Conversando com alguns amigos, vi que todos, eu inclusive, andam pela tampa com economistas e comentaristas econômicos. Reproduzindo um comentário que me fez essa semana o ilustre filósofo Bento Prado Júnior: “Se os economistas soubessem do que falam, seriam ricos!”.

Pior que cada vez ganham mais espaço na mídia e entre políticos. Veja a combinação: pessoas que de pouco entendem, aconselhando pessoas que pouco fazem, mas precisam de base teórica para este “dolce far niente” bem remunerado.

Lembro de previsões econômicas como “no final do século XX teremos um nível tal de automação que não saberemos o que fazer com o tempo livre!” Bonito, né? Mirou no que viu e acertou o que não viu: várias pessoas têm tempo livre, mas por causa do desemprego. E certamente não sabem o que fazer com esse “tempo livre”.

Atualmente, os chutes sobre economia e desemprego continuam e, para piorar, certos pensamentos ecoam: “Temos que aumentar o consumo, para aumentar o emprego, que aumentará o consumo e novamente aumentará o emprego” foi o mote das últimas eleições.

Brilhante! Seria ótimo, se os recursos fossem infinitos, mas não são.

Esse é apenas um exemplo da capacidade, esta sim me parece infinita, de produzir e reproduzir besteiras.

Apenas para citar um exemplo, que creio que boa parte dos economistas saiba, mas não têm coragem de dizer, a principal causa do desemprego: as mulheres. Sim, as mulheres! Retirem-se as mulheres, que entraram em larga escala no mercado de trabalho após a segunda guerra mundial, e passarão a faltar trabalhadores, aumentando assim os empregos e conseqüentemente o salário. Antigamente um pai de família ganhava mais que um casal trabalhando hoje.

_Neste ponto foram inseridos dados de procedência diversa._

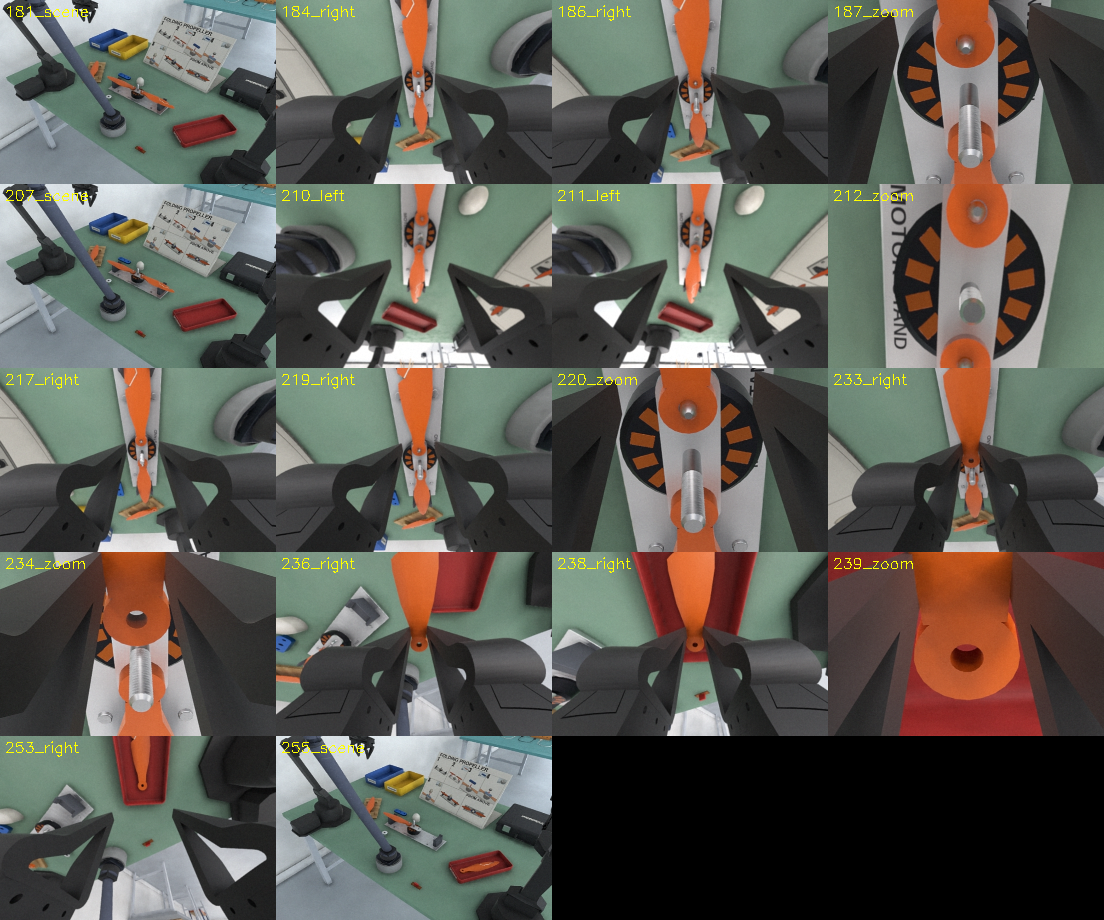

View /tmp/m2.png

Sei que vão me chamar de machista. Tudo bem! Faço outra proposta: saímos nós homens do mercado de trabalho e ficam as mulheres. De minha parte nada tenho contra cuidar das tarefas domésticas e educação dos filhos, fazer compras, administrar o lar e, nas horas vagas, fazer umas comprinhas no shopping, além de ter janelas no horário para academia, piscina etc. Daria também para se dedicar às artes e serviços voluntários e outra infinidade de coisas realmente produtivas.

Vejo aí algumas vantagens aos homens e à sociedade: hoje, segundo as estatísticas, as mulheres vivem mais que os homens, morrem menos do coração, de acidentes etc.; e, por ainda administrarem a casa, creio que as mulheres entendam muito mais da economia real.

Abaixo os economistas, vivas às economistas!